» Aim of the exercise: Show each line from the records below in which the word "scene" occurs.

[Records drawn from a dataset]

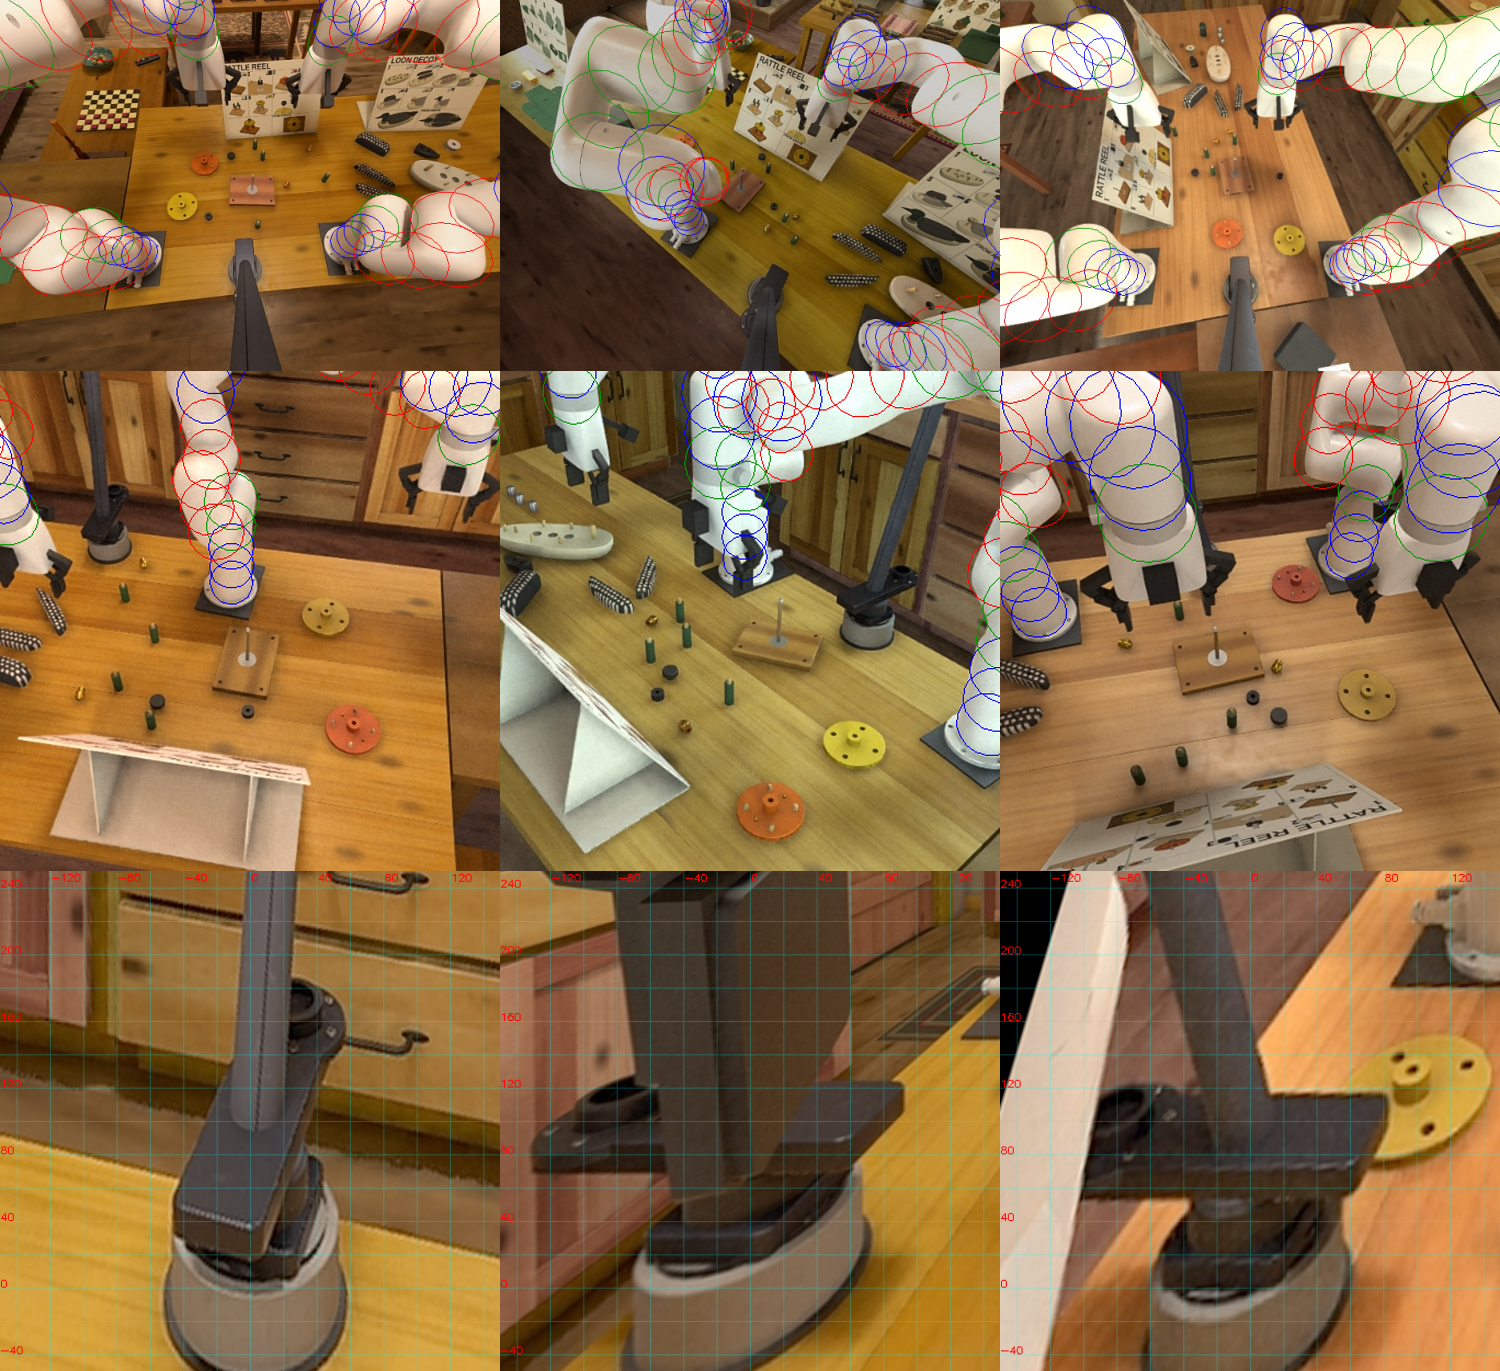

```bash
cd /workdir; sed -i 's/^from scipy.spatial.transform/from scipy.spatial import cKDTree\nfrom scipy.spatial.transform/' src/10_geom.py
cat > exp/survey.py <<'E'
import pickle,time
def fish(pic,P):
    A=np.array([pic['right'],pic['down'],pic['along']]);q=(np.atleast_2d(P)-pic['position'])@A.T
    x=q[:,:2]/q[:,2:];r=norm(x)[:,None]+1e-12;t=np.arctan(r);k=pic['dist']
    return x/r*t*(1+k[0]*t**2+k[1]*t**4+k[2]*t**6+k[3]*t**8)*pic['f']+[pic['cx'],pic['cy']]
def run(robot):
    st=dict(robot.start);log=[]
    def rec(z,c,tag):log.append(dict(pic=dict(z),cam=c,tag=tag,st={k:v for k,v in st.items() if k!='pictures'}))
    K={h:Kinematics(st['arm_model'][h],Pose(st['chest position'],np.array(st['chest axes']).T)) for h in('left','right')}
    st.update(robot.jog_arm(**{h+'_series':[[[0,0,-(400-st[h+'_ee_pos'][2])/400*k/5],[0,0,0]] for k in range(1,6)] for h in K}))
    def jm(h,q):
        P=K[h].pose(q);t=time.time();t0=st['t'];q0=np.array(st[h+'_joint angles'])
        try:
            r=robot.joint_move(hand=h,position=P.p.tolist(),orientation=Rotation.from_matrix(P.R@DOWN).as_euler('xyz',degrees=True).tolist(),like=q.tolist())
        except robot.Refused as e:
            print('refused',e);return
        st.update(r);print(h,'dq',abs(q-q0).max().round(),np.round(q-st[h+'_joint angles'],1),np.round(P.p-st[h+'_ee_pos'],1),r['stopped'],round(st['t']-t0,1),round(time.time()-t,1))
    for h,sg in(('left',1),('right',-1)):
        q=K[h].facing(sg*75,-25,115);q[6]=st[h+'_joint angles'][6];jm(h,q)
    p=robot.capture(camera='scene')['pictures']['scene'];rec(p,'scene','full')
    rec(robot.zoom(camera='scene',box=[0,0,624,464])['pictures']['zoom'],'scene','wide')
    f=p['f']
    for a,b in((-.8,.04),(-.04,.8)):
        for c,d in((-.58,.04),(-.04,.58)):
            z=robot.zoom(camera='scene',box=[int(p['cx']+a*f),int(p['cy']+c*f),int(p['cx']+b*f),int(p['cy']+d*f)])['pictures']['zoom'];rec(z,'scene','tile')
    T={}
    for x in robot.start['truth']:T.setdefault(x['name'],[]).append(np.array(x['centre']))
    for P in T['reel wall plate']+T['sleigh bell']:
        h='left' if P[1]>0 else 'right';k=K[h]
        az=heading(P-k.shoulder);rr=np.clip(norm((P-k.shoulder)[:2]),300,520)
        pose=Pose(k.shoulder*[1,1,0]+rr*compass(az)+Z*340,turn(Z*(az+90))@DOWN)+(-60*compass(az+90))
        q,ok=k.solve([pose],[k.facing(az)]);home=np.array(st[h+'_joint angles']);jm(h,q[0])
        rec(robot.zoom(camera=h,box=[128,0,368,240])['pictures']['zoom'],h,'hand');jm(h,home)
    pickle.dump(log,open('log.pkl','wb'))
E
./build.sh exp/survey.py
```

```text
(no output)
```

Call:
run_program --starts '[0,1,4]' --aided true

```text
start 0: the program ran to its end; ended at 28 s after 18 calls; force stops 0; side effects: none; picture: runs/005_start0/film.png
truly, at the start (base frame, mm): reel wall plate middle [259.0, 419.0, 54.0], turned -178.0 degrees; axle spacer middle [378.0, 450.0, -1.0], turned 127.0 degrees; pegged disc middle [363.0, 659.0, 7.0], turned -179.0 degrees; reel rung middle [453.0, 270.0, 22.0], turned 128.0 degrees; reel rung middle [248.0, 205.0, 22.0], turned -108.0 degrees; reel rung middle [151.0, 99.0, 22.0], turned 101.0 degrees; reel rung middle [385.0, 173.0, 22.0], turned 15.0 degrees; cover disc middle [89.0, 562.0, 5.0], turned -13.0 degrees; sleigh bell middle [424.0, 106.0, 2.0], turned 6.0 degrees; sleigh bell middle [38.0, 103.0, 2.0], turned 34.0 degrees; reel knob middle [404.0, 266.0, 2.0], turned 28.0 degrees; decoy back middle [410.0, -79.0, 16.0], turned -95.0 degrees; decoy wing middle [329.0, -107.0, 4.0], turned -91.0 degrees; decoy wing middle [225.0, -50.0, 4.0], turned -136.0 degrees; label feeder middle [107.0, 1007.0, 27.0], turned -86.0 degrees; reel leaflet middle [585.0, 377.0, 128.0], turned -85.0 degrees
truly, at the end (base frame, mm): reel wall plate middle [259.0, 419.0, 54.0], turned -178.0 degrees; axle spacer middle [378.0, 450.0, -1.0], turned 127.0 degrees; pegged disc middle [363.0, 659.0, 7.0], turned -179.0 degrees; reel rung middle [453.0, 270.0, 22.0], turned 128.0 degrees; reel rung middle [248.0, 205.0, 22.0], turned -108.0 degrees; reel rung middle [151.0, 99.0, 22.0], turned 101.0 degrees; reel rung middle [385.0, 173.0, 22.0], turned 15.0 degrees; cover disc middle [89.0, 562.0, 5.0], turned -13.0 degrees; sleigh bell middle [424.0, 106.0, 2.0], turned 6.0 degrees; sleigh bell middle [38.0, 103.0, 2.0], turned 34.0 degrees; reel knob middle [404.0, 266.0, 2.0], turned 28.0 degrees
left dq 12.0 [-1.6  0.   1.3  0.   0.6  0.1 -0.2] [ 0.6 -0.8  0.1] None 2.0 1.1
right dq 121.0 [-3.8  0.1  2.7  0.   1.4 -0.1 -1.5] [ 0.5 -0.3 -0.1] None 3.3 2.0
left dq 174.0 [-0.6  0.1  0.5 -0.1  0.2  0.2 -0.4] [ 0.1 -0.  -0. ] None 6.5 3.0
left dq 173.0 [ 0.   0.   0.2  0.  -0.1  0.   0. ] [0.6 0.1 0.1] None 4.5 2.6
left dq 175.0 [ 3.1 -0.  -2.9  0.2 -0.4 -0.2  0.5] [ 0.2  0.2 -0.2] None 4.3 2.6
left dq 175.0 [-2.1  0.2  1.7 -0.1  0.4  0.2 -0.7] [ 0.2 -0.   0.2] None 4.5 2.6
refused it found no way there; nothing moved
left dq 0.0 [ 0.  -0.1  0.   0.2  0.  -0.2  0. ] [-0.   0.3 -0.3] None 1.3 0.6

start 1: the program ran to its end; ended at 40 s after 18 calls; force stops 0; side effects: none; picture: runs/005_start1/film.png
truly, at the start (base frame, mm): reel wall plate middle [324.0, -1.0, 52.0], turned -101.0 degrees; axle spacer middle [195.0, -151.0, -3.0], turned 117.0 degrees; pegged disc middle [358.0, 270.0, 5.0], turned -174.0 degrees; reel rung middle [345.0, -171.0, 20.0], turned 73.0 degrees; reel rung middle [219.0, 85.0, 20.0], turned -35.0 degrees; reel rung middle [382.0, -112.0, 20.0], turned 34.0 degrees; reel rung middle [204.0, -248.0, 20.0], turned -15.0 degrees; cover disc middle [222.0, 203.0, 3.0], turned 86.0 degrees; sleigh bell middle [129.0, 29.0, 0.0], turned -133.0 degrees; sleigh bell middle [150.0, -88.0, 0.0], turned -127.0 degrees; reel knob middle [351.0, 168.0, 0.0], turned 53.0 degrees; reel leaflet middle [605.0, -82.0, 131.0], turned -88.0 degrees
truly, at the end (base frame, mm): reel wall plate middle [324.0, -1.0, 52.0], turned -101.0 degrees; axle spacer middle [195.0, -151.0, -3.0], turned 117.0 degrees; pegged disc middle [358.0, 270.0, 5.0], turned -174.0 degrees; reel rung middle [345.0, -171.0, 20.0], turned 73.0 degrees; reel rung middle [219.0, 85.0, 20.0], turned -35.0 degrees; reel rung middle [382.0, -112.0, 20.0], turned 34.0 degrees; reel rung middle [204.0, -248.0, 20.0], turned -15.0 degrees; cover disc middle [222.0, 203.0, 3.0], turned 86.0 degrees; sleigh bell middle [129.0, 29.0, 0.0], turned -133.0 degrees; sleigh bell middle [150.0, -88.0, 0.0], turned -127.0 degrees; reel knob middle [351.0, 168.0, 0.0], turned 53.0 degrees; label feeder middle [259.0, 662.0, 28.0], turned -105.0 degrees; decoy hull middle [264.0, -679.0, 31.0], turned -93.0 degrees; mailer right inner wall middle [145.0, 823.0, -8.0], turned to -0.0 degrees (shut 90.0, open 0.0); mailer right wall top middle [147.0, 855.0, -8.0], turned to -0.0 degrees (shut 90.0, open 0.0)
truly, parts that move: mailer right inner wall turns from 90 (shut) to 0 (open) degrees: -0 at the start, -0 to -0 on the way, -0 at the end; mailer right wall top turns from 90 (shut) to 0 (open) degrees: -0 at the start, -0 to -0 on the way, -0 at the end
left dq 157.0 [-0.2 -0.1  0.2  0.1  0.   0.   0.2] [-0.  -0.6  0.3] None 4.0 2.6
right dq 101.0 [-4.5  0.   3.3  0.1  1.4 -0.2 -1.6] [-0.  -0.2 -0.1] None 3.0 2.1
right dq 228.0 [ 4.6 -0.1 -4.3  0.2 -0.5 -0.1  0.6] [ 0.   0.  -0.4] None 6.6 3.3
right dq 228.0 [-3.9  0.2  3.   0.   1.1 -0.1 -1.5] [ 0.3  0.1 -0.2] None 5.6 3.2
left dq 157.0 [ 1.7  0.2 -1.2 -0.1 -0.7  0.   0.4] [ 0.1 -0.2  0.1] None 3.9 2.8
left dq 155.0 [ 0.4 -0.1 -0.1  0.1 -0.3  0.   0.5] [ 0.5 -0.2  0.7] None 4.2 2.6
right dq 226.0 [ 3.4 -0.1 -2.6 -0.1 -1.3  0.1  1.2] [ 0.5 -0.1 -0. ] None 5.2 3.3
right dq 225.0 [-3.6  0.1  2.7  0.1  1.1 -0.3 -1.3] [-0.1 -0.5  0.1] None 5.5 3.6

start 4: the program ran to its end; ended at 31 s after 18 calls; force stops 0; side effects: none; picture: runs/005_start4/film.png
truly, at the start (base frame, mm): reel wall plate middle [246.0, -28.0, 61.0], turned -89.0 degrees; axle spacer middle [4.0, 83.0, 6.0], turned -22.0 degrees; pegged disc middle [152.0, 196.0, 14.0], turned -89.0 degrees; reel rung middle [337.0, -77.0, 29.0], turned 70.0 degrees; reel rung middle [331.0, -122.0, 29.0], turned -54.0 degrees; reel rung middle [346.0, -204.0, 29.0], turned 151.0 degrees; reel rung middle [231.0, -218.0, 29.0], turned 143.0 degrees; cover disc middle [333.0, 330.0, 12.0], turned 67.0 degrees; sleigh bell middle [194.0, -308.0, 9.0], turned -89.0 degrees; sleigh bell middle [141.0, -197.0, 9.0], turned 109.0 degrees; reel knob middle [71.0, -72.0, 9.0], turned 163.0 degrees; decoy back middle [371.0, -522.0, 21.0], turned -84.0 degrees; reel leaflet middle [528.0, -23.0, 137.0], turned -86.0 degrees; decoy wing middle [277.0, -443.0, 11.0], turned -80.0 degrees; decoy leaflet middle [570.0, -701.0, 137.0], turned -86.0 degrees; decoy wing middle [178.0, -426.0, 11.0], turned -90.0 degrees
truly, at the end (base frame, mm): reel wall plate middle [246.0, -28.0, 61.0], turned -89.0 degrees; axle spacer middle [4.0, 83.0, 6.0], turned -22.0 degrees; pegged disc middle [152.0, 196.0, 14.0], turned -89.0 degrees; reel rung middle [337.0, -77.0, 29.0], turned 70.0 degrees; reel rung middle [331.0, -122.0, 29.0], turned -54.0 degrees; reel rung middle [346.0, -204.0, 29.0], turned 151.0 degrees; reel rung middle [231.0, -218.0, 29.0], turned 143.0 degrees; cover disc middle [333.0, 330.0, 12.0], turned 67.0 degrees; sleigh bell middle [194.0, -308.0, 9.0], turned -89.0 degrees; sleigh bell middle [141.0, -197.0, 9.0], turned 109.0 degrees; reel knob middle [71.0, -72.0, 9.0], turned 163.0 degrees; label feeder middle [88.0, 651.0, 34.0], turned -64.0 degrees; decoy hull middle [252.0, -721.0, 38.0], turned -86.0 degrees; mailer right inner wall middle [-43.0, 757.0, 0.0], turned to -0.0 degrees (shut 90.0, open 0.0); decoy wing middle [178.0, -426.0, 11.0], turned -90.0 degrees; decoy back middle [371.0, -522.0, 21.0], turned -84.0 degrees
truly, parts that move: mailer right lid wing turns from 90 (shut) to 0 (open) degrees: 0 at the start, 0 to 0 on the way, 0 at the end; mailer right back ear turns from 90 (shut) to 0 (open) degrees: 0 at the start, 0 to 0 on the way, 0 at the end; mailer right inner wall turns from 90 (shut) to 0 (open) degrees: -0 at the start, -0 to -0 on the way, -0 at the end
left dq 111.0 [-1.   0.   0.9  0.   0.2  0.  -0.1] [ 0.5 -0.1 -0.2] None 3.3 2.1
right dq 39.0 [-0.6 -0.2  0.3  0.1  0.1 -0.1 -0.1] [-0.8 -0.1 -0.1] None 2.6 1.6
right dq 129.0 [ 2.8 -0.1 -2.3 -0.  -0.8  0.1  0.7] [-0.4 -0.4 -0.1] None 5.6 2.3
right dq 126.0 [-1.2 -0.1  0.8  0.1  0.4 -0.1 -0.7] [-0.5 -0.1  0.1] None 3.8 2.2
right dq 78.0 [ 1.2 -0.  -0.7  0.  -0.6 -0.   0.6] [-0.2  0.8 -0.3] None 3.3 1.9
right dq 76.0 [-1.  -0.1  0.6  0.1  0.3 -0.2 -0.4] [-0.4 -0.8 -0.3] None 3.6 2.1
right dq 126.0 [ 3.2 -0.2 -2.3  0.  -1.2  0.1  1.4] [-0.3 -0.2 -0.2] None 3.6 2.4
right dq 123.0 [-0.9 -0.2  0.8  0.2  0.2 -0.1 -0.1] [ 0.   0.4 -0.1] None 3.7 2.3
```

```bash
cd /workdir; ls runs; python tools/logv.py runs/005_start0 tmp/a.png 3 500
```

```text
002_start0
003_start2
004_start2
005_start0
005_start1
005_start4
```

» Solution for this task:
    p=robot.capture(camera='scene')['pictures']['scene'];rec(p,'scene','full')
    rec(robot.zoom(camera='scene',box=[0,0,624,464])['pictures']['zoom'],'scene','wide')
            z=robot.zoom(camera='scene',box=[int(p['cx']+a*f),int(p['cy']+c*f),int(p['cx']+b*f),int(p['cy']+d*f)])['pictures']['zoom'];rec(z,'scene','tile')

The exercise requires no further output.